Dari dulu Sehun enggak pernah sedekat itu terhadap gadis, meskipun banyak gadis yang mendekatinya dan berusaha menggodanya tapi itu semua tidak bisa membuat Sehun tergoda. Tapi gadis ini tanpa melakukan apa-apa dia bisa membuat Sehun tergoda tanpa memikirkan apa yang akan terjadi selanjutnya, begitu juga dengan gadis itu.
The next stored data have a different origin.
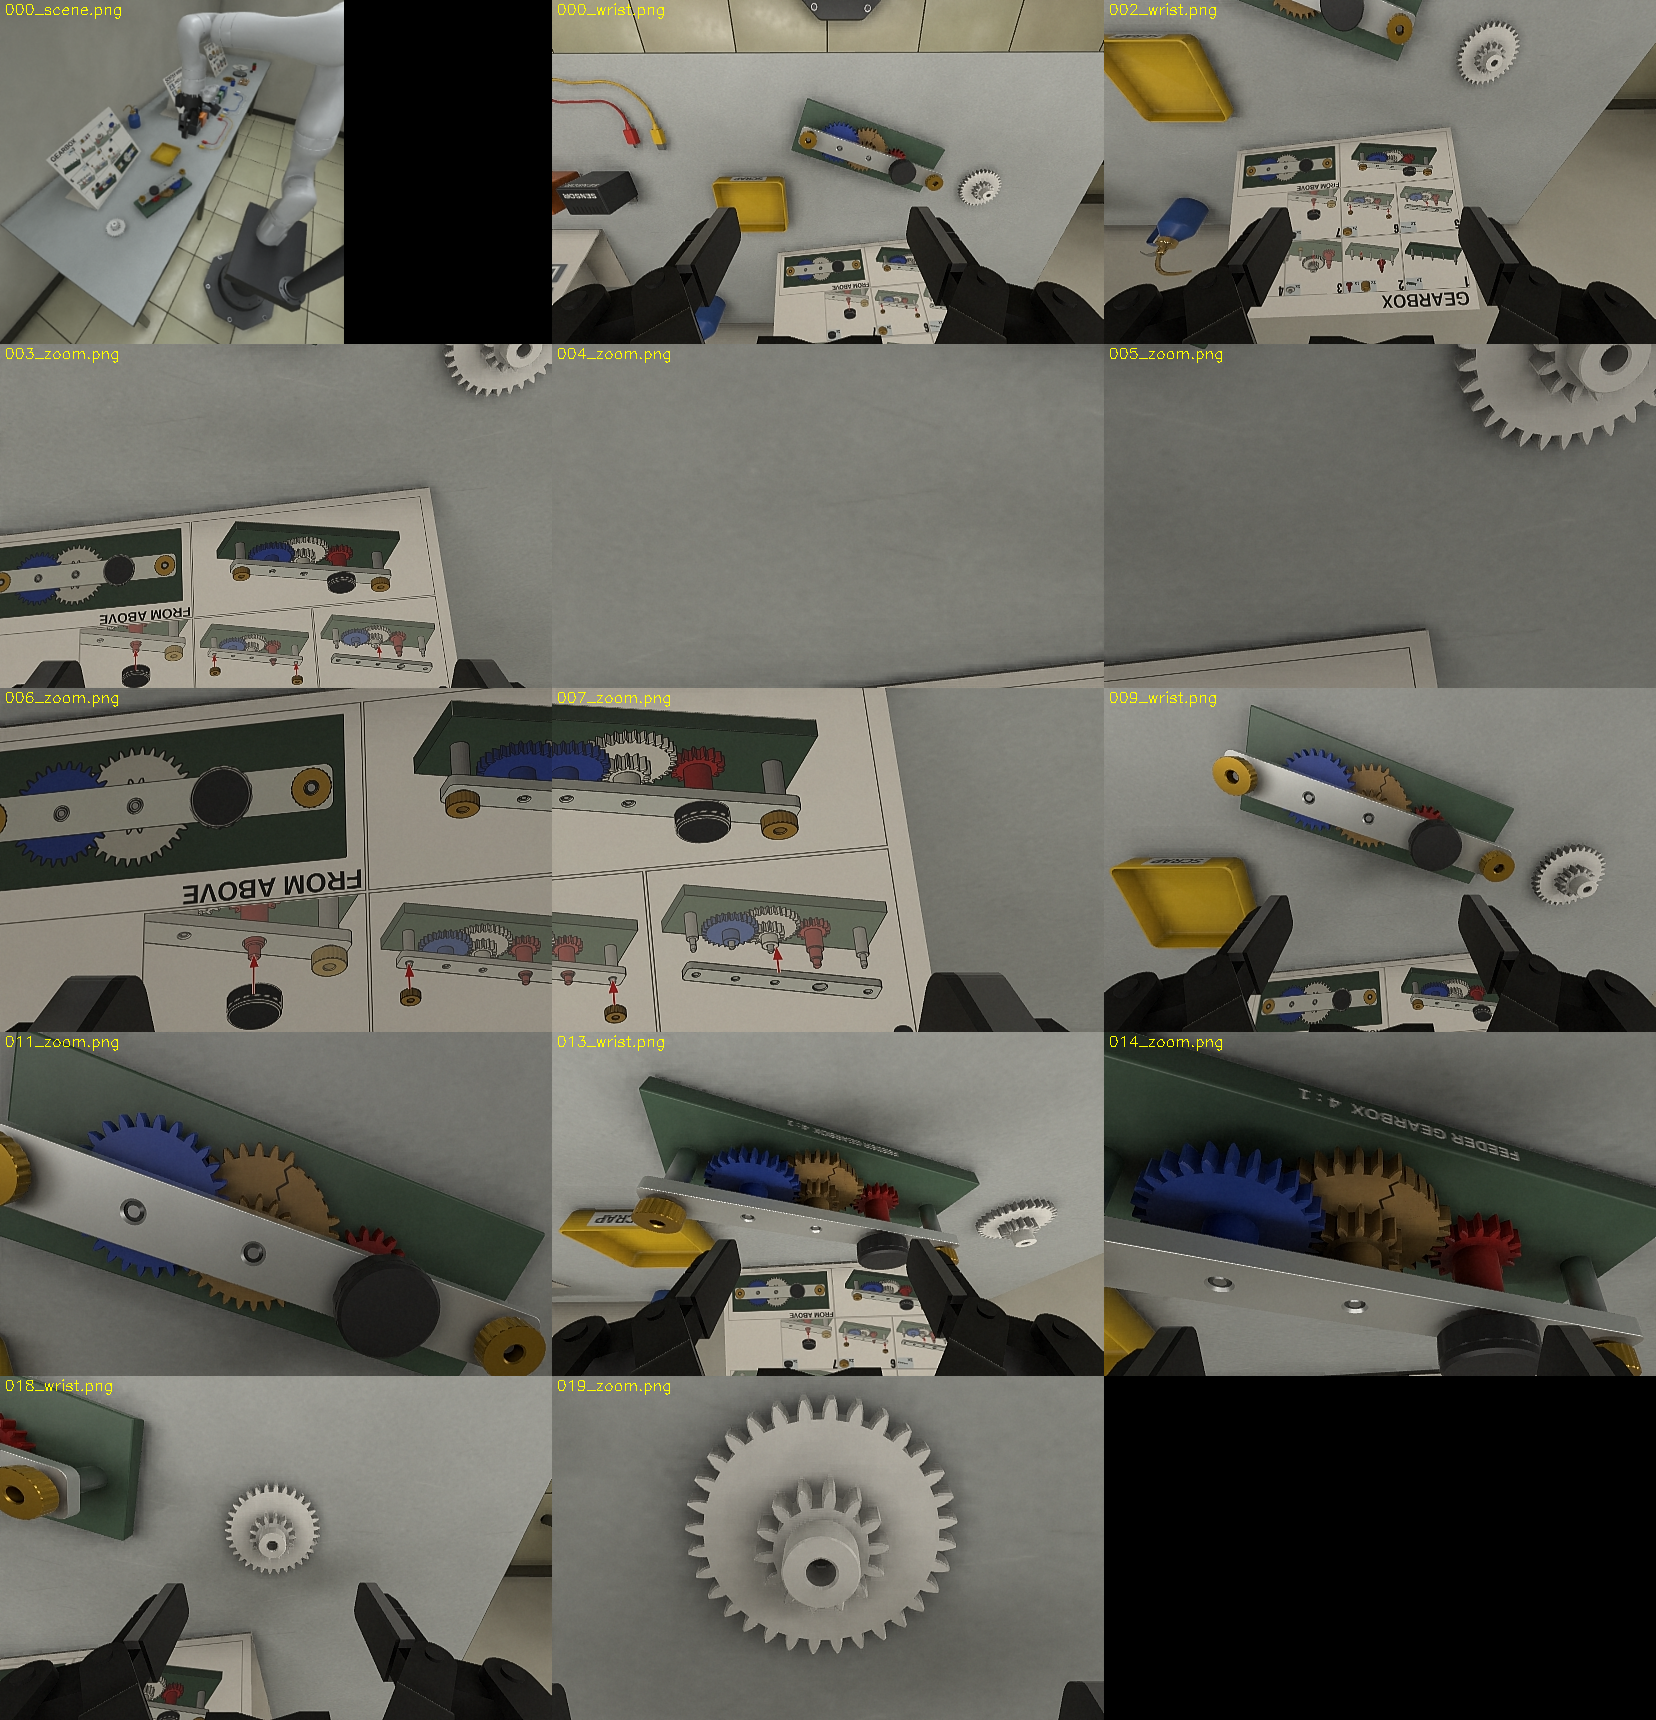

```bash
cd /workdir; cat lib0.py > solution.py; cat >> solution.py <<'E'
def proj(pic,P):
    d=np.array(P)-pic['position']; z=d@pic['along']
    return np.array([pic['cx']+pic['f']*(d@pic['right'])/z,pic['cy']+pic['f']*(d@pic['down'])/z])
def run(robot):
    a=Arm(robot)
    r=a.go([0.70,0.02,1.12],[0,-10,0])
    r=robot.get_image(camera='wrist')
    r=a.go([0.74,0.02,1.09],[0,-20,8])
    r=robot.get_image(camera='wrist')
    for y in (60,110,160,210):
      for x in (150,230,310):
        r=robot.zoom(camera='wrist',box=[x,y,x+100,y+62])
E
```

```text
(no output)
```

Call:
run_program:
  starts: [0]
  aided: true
Gadis itu hanya diam saja saat berada di pelukan Sehun, biasanya kalau gadis yang baru kenal cowok enggak akan mau di peluk begitu saja. Justru berusaha untuk menjauh karena baru kenal, tapi kali ini benar-benar amazing membuat orang yang melihatnya terharu dan berkata"Romantis baget sih!" dan orang-orang akan merasa iri melihat sikap mereka berdua yang layaknya seperti orang pacaran.